薬のネット販売に関するルールについては、厚生労働省の「一般用医薬品のインターネット販売等の新たなルールに関する検討会」において議論が進められてきた。三木谷氏が代表理事を務める新経済連盟(新経連)は薬のネット販売全面解禁を求めており、この検討会には新経連顧問の國重惇史氏(楽天代表取締役副社長)が参加してきた。

一般医薬品は副作用の内容によって第1類〜第3類まで分かれるが、リスクの高い薬のネット販売反対を主張する薬害被害者や医療界に対し、ネット業界側は全面解禁を主張。全11回の会議が行われたが歩み寄りは見られず、双方の意見を両論併記する形で報告書にまとめ、終了となった。

三木谷氏は、一向に進まない薬のネット販売解禁について、「こんな規制緩和も出来ないようなら辞任する」と厚生労働省の職員に漏らしたとの報道もある。三木谷氏が辞任するということになると、海外から「日本は規制緩和に否定的だ」と見られかねないということもあり、薬のネット販売を盛り込むことになったという政府関係者の声もあったようだ。

新経連は4月16日にTwitterやSkypeの創業者やGoogle・Androidの生みの親らが集った「新経済サミット2013」を開催。その前日に開かれたウェルカムパーティーに招かれた安倍首相は下記のように語っている。

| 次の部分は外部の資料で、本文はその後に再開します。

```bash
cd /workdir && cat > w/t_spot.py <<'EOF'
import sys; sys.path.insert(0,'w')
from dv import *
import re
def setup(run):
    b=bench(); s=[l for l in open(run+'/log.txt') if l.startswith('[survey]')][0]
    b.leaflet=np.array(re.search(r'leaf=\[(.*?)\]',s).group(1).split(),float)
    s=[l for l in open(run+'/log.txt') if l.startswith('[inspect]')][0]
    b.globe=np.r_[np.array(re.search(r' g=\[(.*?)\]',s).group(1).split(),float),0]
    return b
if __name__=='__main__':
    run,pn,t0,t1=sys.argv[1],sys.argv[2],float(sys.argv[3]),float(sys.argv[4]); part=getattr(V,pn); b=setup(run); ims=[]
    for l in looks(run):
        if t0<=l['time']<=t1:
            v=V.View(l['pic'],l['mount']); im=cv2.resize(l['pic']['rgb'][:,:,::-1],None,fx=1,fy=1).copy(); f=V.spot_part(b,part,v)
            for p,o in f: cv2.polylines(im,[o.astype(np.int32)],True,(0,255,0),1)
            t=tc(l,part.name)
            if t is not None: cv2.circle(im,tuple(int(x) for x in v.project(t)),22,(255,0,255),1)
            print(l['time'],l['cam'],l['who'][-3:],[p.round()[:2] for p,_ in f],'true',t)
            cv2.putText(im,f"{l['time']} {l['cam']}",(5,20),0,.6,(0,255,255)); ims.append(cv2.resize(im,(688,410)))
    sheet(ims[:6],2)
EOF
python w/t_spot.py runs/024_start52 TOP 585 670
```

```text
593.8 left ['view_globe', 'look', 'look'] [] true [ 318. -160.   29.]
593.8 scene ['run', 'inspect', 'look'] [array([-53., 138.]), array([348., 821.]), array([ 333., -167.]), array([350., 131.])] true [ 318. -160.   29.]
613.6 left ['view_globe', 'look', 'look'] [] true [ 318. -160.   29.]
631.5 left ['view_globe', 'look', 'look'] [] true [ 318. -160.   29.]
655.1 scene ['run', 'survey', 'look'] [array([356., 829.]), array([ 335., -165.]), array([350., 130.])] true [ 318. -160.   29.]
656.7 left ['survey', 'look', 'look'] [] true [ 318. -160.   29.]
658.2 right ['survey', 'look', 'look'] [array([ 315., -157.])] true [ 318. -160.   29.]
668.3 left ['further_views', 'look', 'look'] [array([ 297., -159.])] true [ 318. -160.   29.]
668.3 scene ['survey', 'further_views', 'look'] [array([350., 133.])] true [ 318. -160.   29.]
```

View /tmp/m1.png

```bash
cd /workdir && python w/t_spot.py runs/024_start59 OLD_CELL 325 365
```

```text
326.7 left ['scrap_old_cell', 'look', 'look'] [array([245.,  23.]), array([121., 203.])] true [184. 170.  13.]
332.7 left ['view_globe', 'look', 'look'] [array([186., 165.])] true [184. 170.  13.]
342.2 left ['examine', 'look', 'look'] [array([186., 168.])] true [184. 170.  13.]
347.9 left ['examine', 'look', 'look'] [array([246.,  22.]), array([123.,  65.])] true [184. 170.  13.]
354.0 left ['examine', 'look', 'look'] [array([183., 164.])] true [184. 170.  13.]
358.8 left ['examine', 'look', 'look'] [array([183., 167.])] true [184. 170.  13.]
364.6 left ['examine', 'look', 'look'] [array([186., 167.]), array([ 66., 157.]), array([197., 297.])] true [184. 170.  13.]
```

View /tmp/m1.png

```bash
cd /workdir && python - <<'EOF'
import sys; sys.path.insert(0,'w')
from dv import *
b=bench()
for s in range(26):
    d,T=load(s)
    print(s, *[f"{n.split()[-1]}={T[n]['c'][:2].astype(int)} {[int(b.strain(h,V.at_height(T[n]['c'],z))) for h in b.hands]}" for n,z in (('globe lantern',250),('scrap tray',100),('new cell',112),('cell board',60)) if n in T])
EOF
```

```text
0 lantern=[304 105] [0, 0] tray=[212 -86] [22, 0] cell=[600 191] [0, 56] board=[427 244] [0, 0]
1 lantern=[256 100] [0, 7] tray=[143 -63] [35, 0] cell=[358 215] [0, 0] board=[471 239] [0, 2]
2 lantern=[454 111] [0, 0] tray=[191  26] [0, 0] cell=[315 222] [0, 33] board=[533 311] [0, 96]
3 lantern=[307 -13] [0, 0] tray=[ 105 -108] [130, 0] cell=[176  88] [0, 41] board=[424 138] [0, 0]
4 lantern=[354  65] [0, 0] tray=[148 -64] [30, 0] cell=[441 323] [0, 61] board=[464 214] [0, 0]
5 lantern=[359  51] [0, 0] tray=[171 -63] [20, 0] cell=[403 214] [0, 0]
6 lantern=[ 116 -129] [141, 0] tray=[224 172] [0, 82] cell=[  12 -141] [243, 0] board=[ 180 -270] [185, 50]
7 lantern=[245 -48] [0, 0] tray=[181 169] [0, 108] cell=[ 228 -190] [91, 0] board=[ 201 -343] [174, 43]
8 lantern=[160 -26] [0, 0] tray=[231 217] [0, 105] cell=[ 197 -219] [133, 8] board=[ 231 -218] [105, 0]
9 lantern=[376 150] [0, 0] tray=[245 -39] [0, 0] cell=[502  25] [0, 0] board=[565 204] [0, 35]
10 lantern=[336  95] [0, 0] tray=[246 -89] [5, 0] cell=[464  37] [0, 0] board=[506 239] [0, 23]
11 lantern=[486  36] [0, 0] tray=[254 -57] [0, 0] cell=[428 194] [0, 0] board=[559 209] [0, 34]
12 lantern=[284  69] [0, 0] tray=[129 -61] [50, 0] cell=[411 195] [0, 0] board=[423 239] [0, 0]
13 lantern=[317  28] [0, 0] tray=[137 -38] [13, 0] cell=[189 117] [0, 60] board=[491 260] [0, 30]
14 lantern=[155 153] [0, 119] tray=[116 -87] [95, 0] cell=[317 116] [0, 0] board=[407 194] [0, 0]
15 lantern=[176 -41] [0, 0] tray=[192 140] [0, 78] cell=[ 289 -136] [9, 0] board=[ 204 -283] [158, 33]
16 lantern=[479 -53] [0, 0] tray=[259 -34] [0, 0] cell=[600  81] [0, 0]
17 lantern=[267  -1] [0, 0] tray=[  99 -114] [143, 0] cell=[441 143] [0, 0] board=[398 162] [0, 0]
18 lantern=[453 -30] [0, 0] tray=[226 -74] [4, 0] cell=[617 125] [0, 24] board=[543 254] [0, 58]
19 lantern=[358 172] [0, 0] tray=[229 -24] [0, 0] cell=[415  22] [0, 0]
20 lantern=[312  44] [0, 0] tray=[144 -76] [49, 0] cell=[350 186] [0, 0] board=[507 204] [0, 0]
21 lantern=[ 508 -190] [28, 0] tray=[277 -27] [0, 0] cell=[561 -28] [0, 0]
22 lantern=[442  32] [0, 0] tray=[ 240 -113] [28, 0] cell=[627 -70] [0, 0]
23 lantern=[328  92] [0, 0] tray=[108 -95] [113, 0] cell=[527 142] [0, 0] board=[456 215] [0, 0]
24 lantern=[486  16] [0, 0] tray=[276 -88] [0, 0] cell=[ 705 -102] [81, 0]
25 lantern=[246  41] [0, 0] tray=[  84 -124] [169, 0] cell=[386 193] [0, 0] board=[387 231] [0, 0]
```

「アメリカから来た皆様には日本をエンジョイしていただいて、日本にどんどん投資をしていただきたいと思うわけでありますし、皆様が必要とする人材を我々は必ず育成していきますので、しっかりと腰を日本に据えて、ビジネスを展開していただきたい。」

(安倍首相「新経済サミット2013 ウエルカム・パーティ」より。 2013/4/15)

日本には「岩盤規制」といわれるほどの関係各省だけでなく業界団体が強く反対し、長年解決がつかない既得権益分野もある。その岩盤規制を崩す第一歩として、「国家戦略特区」が成長戦略に盛り込まれる予定だ。特区は様々な規制について、特定の地域だけに限定して開放するという試みだ。

構造改革の楔(クサビ)として特区は国際社会に向けてアピールできる内容となるのか。それとも骨抜きにされた内容で終わるのか。14日の閣僚決定まで、政府と与党内での調整は続く。